Pois bem, mas, para além das contradições encontradas nas pessoas que destilaram ódio ao Júlio nas redes sociais e que se dizem cristãs e pessoas de “bem”, queria escancarar a importância daqueles e daquelas que acreditam em figuras como o Júlio e que também querem ter seu direito a crer sendo respeitados.

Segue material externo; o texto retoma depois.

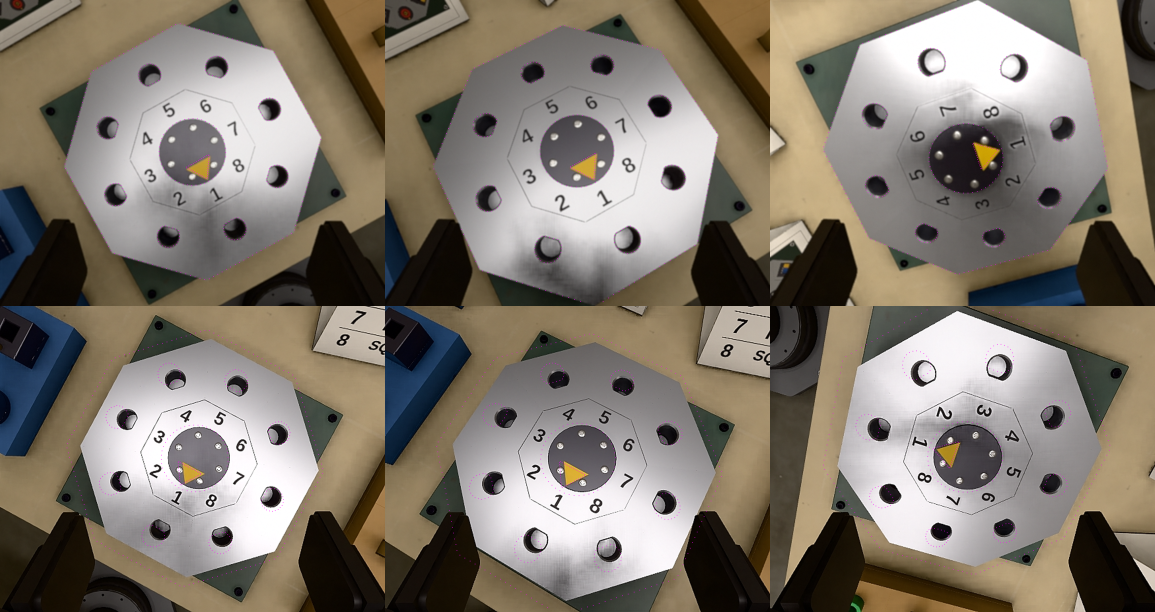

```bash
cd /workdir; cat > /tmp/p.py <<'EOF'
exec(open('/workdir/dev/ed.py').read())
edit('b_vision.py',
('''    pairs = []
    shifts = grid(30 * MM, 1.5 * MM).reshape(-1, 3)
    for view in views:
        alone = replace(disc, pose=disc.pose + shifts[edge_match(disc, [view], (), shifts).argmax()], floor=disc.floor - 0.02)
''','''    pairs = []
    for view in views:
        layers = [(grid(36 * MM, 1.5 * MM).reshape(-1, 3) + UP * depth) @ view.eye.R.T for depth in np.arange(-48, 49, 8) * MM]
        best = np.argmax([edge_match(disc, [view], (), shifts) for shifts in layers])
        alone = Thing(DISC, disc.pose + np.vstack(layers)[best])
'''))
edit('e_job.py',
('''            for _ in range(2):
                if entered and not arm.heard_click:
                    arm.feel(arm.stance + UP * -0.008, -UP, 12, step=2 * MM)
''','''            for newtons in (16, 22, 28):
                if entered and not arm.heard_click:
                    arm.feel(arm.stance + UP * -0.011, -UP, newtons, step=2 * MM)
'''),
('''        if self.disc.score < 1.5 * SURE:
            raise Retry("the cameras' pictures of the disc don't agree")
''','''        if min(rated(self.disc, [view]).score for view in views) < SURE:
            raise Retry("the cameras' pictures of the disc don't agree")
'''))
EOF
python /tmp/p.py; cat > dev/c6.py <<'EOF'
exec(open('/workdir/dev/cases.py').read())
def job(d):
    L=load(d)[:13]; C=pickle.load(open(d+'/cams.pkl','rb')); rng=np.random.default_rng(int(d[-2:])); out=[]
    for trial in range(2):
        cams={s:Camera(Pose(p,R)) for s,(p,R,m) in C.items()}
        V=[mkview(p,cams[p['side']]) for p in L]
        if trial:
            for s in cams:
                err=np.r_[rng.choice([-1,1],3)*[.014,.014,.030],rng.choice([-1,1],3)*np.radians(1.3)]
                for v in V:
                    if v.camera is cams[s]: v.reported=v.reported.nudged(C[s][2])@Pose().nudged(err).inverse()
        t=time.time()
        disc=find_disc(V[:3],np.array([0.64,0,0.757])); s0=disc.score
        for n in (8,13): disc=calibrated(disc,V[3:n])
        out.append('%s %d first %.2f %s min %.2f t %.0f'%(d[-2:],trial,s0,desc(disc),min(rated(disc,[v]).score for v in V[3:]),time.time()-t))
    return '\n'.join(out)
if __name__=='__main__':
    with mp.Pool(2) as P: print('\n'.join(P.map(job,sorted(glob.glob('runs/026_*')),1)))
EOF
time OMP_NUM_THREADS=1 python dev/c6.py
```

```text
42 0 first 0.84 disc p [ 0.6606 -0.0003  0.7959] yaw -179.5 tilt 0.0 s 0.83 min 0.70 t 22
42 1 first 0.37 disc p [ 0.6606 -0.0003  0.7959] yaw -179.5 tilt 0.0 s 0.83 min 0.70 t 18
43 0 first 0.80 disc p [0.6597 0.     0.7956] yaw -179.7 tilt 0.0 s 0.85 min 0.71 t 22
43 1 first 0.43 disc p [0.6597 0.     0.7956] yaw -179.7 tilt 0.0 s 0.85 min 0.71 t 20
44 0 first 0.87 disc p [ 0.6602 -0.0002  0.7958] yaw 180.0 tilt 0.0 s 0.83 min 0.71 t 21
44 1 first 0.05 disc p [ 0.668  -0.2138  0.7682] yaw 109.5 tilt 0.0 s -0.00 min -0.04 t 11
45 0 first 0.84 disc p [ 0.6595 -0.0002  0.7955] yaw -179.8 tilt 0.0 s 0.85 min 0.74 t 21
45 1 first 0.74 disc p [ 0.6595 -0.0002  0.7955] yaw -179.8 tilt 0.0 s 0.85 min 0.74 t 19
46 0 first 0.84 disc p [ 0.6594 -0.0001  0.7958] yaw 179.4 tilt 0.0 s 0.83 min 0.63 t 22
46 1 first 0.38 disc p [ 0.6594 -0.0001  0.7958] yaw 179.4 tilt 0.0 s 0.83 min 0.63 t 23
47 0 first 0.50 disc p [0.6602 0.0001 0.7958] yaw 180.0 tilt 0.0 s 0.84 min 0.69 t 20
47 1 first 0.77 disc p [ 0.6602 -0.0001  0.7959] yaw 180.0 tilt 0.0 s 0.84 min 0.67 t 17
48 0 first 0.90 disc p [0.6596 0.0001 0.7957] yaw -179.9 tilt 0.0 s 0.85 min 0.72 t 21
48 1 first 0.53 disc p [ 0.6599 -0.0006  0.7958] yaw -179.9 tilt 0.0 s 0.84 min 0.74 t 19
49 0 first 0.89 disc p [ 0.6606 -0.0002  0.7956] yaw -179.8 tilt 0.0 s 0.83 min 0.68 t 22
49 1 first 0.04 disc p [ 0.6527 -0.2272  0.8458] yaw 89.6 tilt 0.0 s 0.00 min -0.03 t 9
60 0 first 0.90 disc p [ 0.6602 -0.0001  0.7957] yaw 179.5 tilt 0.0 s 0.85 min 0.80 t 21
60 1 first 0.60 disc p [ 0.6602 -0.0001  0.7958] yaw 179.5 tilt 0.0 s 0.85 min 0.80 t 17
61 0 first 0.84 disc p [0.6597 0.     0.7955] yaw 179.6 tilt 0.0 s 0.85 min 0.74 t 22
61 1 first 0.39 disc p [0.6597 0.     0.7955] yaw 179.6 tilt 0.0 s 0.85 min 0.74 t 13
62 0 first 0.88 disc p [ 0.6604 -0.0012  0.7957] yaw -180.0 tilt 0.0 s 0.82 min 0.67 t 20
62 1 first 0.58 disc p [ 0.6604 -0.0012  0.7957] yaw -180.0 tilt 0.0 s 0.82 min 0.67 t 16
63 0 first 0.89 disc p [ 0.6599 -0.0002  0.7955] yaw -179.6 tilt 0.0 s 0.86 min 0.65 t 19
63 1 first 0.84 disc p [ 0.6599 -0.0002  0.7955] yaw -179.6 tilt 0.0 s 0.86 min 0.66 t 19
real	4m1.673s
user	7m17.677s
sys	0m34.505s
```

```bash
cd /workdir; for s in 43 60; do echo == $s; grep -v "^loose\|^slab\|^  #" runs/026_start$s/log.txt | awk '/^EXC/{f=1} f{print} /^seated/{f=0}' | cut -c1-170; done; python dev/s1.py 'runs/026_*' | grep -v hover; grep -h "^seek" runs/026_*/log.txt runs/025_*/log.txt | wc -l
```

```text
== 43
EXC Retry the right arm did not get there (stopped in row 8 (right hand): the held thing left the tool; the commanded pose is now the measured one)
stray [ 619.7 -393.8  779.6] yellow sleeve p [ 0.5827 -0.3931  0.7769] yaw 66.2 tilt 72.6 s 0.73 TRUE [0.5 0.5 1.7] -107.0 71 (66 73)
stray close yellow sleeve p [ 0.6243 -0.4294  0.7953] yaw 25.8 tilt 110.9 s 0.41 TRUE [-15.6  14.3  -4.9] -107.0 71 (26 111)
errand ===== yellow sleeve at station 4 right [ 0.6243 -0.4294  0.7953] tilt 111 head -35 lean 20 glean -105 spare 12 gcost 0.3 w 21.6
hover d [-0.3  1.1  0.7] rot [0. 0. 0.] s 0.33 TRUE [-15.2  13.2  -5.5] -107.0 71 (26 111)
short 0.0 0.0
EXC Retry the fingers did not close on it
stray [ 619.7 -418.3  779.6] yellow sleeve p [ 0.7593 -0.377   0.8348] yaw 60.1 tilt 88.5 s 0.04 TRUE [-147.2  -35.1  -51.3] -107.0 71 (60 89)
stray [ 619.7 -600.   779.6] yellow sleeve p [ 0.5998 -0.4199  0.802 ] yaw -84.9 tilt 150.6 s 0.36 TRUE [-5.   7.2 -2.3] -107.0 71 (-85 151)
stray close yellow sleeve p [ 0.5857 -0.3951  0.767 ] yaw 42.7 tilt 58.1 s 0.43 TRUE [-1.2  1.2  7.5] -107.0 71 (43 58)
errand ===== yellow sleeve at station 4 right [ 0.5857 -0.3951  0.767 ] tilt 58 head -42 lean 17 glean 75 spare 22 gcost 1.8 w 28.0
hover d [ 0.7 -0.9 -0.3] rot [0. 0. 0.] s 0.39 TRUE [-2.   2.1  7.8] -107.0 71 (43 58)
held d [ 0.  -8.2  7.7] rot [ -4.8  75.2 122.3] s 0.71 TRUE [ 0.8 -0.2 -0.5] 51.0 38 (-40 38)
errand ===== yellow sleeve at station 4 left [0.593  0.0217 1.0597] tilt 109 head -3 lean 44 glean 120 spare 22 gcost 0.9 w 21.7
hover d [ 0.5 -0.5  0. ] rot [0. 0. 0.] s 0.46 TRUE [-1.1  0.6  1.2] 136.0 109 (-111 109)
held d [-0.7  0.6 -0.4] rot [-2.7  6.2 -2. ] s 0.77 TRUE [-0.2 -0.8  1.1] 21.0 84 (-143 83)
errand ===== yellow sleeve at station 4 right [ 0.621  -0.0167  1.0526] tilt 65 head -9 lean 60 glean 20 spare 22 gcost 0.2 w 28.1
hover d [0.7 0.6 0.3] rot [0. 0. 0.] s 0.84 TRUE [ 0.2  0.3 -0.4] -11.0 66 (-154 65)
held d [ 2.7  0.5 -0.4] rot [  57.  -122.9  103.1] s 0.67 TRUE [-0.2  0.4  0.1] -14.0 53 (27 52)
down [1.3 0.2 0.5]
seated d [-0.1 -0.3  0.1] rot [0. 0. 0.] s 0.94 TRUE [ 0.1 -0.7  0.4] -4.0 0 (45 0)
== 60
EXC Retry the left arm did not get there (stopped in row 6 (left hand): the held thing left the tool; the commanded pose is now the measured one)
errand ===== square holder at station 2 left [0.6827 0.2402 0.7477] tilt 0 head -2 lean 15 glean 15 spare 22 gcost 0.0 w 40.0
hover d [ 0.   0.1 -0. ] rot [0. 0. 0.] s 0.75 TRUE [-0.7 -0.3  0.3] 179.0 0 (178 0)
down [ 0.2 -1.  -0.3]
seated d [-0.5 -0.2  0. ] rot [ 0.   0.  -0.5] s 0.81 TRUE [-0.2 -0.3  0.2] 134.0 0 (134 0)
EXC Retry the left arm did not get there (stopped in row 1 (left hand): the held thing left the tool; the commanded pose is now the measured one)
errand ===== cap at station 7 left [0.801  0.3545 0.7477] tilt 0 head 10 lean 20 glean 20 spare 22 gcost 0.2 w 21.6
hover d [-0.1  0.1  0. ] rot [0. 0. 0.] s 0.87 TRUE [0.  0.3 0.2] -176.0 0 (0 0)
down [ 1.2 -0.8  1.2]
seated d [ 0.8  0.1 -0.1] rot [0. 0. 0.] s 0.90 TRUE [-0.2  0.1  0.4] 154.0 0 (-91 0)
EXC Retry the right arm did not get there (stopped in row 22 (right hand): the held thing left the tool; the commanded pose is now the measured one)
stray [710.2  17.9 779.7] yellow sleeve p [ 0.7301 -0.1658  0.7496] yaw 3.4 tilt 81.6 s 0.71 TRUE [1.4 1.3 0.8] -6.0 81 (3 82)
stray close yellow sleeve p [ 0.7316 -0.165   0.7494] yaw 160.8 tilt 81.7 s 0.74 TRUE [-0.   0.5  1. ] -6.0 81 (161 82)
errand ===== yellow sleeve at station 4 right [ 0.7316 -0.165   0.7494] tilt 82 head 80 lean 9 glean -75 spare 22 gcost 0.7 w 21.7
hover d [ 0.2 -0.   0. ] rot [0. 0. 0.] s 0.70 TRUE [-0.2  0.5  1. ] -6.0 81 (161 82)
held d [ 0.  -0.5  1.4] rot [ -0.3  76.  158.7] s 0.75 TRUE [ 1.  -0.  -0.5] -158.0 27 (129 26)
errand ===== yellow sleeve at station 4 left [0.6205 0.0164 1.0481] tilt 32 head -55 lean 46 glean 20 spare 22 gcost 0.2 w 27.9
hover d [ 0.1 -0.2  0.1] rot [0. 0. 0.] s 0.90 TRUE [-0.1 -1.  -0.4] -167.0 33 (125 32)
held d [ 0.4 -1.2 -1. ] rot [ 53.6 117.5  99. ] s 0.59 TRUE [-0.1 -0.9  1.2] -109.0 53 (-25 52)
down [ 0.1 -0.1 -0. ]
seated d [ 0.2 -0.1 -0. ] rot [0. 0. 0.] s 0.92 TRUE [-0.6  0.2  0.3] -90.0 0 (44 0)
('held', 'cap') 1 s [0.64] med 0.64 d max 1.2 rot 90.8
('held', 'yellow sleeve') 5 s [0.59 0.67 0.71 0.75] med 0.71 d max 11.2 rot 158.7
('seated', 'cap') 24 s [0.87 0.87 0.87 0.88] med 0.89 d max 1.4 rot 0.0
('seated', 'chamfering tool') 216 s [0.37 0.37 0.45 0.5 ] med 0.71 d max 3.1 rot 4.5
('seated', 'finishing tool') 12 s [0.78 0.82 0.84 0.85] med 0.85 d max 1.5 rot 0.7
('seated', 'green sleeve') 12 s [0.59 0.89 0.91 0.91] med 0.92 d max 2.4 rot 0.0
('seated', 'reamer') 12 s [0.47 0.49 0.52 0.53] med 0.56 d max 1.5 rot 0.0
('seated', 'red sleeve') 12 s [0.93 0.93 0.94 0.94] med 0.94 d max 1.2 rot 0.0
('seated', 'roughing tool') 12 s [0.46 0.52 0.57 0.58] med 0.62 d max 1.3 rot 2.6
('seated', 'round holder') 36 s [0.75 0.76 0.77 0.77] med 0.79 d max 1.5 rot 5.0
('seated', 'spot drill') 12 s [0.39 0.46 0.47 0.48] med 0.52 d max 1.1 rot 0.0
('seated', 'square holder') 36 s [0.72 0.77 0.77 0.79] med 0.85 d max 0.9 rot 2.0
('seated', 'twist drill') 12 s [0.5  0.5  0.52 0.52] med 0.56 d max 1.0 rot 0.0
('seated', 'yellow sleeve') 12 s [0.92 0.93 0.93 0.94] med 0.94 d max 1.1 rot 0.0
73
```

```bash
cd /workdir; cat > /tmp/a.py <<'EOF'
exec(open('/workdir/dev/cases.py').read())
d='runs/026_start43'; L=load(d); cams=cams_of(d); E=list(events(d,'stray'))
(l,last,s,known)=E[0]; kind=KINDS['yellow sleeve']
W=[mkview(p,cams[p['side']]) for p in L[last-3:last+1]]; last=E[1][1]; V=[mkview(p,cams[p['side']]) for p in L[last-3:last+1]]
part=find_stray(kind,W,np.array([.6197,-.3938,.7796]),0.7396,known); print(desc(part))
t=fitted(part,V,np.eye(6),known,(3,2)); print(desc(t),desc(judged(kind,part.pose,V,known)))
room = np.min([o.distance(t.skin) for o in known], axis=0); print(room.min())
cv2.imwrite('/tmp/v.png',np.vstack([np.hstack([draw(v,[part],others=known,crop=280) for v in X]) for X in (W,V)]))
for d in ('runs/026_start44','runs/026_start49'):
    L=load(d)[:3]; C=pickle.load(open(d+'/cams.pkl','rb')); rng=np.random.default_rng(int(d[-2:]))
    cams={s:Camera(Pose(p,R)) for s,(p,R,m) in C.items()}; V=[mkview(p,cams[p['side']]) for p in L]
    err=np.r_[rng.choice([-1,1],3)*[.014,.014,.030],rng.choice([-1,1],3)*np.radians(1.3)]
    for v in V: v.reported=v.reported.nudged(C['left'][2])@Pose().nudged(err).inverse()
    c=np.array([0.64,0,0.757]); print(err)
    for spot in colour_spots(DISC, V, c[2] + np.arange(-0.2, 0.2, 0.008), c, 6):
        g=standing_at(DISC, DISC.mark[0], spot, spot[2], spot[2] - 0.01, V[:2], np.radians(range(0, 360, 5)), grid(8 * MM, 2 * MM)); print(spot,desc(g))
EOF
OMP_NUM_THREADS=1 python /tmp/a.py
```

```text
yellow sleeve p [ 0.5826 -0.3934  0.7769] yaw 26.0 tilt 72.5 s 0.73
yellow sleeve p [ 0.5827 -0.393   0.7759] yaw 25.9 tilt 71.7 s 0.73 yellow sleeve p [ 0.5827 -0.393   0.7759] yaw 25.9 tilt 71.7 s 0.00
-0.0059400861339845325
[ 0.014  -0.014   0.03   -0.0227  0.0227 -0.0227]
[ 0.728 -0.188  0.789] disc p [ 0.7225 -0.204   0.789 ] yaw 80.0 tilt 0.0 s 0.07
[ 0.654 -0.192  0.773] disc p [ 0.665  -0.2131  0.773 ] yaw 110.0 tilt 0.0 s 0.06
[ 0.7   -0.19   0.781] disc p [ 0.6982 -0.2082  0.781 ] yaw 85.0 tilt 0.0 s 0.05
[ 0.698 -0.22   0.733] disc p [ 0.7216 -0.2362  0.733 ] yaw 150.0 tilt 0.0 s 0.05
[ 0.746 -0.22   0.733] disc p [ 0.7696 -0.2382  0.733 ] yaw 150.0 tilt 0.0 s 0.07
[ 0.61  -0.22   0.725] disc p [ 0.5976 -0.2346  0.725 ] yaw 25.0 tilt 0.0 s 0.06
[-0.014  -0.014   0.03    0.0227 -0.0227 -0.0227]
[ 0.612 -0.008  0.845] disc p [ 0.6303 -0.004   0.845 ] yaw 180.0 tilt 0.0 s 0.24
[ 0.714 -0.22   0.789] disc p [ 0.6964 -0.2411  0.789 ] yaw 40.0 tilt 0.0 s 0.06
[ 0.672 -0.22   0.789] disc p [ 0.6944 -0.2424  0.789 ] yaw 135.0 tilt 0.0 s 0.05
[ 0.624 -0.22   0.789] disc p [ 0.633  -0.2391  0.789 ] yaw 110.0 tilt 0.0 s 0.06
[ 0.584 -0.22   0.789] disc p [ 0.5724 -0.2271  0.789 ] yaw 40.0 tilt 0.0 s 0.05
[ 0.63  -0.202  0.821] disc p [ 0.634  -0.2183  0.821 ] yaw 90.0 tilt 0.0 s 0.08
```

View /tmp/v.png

Não se trata apenas de cancelar uma missa, mas de negar o direito da comunidade de celebrar sua fé junto a um padre que é referência de luta, coragem e espiritualidade para tantas pessoas no Brasil inteiro e também em Blumenau. Desde que a missa foi cancelada, recebi inúmeras mensagens de jovens, mulheres e homens que querem a possibilidade de ouvir padre Júlio para além do diálogo que estamos dispostos a fazer dentro da universidade, com a evidente referência do seu trabalho em São Paulo, que querem ouvi-lo também a partir do testemunho da vida que ele carrega e traz. Queremos rezar com ele. Esse é o desejo. Não podemos aceitar que a dimensão espiritual seja calada.
Bell Hooks, em seu livro “Tudo sobre o amor”, diz que “cada um deve escolher a prática espiritual que mais contribui para sua vida. É por isso que as pessoas progressistas em busca da verdade nos convocam a sermos todos tolerantes – a lembrar que, embora nossos caminhos sejam muitos, somos uma comunidade de amor”.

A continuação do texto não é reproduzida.